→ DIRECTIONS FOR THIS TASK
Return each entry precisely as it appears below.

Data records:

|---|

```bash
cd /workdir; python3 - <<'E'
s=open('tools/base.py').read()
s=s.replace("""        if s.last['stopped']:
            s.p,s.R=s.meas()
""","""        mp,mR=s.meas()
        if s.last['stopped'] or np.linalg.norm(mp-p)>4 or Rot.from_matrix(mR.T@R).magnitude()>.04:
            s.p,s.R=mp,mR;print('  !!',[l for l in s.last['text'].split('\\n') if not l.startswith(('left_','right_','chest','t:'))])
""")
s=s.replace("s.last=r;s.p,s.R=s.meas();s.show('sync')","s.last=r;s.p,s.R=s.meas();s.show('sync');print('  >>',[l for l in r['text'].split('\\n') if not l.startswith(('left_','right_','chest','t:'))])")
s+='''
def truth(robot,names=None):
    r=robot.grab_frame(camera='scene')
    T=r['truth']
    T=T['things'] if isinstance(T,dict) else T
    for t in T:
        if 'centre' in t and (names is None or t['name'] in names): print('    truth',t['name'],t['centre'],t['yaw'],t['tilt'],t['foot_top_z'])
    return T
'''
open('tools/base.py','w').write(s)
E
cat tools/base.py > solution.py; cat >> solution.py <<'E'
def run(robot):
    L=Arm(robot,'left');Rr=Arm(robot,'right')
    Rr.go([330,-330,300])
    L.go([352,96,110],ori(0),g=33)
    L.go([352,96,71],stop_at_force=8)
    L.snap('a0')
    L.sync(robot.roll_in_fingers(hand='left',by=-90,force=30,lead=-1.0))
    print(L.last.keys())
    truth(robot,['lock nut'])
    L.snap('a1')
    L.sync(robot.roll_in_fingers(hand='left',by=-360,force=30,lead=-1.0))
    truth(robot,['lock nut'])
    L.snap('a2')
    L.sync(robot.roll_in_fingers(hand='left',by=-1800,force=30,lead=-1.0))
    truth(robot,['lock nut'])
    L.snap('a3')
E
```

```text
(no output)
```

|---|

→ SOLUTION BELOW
```bash
cd /workdir; python3 - <<'E'
s=open('tools/base.py').read()
s=s.replace("""        if s.last['stopped']:
            s.p,s.R=s.meas()
""","""        mp,mR=s.meas()
        if s.last['stopped'] or np.linalg.norm(mp-p)>4 or Rot.from_matrix(mR.T@R).magnitude()>.04:
            s.p,s.R=mp,mR;print('  !!',[l for l in s.last['text'].split('\\n') if not l.startswith(('left_','right_','chest','t:'))])
""")
s=s.replace("s.last=r;s.p,s.R=s.meas();s.show('sync')","s.last=r;s.p,s.R=s.meas();s.show('sync');print('  >>',[l for l in r['text'].split('\\n') if not l.startswith(('left_','right_','chest','t:'))])")
s+='''
def truth(robot,names=None):
    r=robot.grab_frame(camera='scene')
    T=r['truth']
    T=T['things'] if isinstance(T,dict) else T
    for t in T:
        if 'centre' in t and (names is None or t['name'] in names): print('    truth',t['name'],t['centre'],t['yaw'],t['tilt'],t['foot_top_z'])
    return T
'''
open('tools/base.py','w').write(s)
E
cat tools/base.py > solution.py; cat >> solution.py <<'E'
def run(robot):
    L=Arm(robot,'left');Rr=Arm(robot,'right')
    Rr.go([330,-330,300])
    L.go([352,96,110],ori(0),g=33)
    L.go([352,96,71],stop_at_force=8)
    L.snap('a0')
    L.sync(robot.roll_in_fingers(hand='left',by=-90,force=30,lead=-1.0))
    print(L.last.keys())
    truth(robot,['lock nut'])
    L.snap('a1')
    L.sync(robot.roll_in_fingers(hand='left',by=-360,force=30,lead=-1.0))
    truth(robot,['lock nut'])
    L.snap('a2')
    L.sync(robot.roll_in_fingers(hand='left',by=-1800,force=30,lead=-1.0))
    truth(robot,['lock nut'])
    L.snap('a3')
E
```

```text
(no output)
```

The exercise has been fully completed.